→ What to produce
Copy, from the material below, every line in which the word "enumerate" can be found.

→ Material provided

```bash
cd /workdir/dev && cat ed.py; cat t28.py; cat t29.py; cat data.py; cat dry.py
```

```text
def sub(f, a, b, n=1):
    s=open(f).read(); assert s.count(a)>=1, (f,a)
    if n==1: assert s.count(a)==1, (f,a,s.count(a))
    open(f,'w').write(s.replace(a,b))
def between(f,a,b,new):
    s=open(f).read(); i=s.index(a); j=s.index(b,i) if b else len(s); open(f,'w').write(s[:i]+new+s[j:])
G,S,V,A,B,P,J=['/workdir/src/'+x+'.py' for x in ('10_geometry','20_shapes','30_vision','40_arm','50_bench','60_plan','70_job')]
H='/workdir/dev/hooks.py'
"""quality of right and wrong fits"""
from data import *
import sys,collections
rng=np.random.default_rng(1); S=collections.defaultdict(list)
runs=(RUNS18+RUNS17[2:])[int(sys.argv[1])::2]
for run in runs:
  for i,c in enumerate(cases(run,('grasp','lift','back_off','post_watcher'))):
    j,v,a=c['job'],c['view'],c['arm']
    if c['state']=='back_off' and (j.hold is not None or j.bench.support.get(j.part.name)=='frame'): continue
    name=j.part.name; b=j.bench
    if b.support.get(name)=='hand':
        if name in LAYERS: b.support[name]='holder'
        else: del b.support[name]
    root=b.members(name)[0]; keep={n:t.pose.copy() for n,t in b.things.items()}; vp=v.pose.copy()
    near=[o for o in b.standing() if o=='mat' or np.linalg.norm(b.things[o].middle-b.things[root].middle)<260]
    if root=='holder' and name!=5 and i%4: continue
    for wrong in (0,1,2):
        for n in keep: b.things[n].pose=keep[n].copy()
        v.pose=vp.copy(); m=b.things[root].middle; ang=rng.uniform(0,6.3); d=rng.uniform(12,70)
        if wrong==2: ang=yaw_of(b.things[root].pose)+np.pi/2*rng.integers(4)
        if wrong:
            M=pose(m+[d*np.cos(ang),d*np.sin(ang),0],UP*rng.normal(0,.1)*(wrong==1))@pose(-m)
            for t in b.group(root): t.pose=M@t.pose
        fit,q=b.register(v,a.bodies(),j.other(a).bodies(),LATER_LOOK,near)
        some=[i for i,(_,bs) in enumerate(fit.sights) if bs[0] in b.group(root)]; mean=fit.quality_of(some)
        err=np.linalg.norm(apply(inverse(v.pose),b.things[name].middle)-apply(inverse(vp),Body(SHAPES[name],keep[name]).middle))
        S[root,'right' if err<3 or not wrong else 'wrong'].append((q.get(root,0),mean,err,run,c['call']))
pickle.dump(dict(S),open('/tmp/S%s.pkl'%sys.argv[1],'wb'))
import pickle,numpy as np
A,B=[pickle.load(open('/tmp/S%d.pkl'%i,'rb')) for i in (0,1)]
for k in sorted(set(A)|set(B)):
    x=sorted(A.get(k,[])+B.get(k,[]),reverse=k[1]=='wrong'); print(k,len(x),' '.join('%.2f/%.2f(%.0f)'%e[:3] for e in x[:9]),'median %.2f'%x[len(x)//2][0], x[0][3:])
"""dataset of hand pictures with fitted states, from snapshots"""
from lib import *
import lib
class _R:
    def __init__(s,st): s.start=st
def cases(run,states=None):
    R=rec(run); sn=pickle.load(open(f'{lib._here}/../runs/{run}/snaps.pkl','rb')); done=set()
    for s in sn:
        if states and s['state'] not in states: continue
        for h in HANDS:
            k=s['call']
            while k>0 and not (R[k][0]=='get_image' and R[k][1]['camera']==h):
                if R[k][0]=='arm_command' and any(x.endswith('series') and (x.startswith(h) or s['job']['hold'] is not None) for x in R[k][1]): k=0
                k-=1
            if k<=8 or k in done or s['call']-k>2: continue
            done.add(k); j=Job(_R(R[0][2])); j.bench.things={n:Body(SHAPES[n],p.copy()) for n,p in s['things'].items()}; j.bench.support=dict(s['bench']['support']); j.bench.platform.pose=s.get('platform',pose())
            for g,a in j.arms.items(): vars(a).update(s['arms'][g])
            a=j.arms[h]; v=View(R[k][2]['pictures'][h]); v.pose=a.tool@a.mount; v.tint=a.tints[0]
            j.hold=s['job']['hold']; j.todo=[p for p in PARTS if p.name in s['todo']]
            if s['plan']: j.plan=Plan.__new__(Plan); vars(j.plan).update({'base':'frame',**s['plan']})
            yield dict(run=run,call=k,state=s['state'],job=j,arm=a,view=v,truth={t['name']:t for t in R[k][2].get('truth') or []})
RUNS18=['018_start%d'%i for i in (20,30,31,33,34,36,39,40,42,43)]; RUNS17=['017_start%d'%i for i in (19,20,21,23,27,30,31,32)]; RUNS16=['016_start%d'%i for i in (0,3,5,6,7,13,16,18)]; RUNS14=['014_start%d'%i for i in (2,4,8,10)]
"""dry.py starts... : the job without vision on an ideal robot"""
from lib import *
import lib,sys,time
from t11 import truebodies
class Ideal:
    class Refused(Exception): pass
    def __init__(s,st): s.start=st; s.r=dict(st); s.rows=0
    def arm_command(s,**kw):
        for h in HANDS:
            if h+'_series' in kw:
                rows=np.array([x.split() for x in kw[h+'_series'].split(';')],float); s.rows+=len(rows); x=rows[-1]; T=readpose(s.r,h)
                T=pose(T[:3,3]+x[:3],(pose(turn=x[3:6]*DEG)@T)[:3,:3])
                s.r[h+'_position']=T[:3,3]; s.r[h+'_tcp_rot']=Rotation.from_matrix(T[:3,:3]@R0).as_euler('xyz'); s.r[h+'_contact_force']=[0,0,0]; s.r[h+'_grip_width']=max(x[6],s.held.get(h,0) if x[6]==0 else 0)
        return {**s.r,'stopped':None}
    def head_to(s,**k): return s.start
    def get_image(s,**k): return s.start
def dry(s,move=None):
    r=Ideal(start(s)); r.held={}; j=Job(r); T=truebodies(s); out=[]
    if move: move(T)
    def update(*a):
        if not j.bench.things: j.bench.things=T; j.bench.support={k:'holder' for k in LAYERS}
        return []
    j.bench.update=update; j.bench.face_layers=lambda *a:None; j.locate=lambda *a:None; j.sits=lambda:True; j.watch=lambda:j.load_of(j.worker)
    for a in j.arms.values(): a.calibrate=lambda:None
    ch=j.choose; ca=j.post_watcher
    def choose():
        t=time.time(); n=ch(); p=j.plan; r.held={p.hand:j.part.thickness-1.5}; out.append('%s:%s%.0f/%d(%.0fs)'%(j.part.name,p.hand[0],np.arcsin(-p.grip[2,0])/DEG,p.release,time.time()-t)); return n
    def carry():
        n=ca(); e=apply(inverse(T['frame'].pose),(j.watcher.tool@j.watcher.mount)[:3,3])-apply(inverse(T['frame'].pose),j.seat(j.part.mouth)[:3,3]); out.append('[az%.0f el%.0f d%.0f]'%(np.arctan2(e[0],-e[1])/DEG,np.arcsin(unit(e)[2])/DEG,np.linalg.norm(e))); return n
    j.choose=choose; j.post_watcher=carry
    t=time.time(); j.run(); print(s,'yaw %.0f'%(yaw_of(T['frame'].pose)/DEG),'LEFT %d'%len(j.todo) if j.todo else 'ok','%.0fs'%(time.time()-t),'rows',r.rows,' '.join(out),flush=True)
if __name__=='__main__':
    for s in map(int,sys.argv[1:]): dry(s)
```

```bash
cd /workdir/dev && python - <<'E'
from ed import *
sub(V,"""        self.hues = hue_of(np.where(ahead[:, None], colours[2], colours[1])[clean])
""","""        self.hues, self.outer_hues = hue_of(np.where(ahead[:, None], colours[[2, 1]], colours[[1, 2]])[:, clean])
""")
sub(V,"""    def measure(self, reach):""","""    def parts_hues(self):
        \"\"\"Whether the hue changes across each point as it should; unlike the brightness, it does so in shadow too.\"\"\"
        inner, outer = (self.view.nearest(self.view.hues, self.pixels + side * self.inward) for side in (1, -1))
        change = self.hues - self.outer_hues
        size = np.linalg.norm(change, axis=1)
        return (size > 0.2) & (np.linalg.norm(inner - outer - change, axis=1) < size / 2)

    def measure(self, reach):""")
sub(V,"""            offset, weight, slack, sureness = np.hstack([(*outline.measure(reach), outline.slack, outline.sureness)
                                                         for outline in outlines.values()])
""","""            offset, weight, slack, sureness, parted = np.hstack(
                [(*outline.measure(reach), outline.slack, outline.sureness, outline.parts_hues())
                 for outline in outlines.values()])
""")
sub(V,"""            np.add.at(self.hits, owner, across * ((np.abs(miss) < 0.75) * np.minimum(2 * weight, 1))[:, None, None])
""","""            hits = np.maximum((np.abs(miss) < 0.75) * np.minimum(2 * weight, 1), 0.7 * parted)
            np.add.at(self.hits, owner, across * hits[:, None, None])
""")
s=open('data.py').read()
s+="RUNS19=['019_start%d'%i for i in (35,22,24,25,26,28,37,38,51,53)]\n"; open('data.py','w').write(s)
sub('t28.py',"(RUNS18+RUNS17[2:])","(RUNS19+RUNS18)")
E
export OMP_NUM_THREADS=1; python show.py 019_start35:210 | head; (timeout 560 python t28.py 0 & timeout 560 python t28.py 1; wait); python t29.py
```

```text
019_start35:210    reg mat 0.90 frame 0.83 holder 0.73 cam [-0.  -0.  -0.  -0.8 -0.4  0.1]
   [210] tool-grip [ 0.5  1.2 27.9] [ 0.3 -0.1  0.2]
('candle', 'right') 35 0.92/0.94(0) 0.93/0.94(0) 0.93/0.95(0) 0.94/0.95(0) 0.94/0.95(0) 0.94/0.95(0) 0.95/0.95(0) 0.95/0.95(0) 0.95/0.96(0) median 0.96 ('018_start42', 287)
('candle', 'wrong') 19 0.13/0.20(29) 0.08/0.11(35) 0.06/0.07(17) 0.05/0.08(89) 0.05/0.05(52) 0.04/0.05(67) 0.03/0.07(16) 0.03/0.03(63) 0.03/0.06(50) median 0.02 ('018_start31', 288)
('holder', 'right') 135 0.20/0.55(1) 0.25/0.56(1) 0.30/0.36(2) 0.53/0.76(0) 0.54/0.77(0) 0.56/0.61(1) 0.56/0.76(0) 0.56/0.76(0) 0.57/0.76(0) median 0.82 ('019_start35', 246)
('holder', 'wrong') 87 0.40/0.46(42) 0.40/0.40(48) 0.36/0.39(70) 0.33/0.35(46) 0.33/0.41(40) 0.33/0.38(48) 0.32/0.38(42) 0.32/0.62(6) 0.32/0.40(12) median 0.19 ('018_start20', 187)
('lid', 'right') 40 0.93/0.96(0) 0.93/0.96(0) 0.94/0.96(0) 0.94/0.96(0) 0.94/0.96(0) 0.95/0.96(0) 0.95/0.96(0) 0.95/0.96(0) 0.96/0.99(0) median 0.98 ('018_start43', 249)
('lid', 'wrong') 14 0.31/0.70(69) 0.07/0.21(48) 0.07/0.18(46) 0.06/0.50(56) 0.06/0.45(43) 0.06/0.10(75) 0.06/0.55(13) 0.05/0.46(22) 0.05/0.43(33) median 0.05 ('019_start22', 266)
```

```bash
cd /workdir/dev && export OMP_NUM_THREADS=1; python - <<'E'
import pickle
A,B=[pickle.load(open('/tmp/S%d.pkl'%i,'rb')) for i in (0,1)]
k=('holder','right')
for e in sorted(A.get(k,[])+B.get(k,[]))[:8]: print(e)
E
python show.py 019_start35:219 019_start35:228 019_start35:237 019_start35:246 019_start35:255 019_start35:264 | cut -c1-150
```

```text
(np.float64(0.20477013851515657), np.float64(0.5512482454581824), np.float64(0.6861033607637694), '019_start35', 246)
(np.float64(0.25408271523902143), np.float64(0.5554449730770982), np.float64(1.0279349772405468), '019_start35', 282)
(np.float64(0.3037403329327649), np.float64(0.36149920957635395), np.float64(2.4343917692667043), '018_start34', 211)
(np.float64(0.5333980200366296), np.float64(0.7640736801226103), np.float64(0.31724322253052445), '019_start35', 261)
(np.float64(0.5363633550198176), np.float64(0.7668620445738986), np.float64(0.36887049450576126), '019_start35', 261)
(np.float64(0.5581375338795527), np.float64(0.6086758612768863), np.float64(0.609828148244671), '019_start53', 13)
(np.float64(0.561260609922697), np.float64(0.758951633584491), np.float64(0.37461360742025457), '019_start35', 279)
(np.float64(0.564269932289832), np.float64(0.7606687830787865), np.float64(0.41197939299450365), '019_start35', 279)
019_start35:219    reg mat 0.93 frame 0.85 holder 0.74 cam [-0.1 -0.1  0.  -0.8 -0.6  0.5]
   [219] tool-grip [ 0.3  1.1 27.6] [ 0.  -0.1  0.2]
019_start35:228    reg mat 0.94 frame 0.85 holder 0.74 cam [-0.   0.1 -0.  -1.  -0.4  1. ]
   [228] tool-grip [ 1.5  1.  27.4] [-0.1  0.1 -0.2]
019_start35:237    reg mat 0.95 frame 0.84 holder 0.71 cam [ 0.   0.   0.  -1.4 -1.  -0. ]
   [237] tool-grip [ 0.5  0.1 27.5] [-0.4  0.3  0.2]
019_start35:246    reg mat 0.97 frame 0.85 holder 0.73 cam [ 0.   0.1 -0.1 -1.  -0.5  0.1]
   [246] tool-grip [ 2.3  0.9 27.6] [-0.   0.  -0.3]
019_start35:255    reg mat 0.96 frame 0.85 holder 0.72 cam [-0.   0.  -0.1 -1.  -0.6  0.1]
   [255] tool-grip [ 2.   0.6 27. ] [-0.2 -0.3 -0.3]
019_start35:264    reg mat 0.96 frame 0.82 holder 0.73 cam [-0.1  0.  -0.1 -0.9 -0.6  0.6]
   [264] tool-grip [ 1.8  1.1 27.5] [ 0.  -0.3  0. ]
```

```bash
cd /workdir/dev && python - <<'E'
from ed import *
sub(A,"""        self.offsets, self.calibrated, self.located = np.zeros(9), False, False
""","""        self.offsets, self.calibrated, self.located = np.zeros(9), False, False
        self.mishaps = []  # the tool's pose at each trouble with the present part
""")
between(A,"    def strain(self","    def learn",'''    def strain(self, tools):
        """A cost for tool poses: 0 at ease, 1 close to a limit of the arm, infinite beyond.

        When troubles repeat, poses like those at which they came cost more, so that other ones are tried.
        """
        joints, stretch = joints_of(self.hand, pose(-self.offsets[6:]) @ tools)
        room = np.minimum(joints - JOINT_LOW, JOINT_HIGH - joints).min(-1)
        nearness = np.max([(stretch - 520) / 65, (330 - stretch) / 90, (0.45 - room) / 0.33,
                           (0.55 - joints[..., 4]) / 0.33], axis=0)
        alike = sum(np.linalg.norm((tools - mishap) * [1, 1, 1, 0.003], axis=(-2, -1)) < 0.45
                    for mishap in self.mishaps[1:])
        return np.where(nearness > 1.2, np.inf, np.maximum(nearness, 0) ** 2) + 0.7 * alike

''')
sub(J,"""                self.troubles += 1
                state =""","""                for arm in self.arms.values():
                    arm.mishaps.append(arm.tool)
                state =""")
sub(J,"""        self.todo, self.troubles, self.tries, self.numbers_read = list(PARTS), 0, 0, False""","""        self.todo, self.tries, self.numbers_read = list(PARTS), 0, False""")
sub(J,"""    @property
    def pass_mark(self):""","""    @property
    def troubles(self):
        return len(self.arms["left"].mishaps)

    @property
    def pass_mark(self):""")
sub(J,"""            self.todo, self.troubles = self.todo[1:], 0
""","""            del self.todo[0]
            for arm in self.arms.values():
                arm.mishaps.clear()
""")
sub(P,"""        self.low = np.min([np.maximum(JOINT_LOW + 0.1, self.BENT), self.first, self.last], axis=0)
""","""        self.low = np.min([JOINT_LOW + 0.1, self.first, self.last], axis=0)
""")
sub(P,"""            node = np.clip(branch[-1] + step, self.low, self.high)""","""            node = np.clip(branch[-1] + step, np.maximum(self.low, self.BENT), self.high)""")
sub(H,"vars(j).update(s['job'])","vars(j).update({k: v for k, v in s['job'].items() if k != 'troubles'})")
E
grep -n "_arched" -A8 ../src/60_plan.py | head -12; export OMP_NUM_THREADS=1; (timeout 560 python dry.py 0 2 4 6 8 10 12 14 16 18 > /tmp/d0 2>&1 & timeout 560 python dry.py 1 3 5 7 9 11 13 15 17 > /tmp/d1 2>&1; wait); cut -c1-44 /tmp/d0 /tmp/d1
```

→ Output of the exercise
  for i,c in enumerate(cases(run,('grasp','lift','back_off','post_watcher'))):
        some=[i for i,(_,bs) in enumerate(fit.sights) if bs[0] in b.group(root)]; mean=fit.quality_of(some)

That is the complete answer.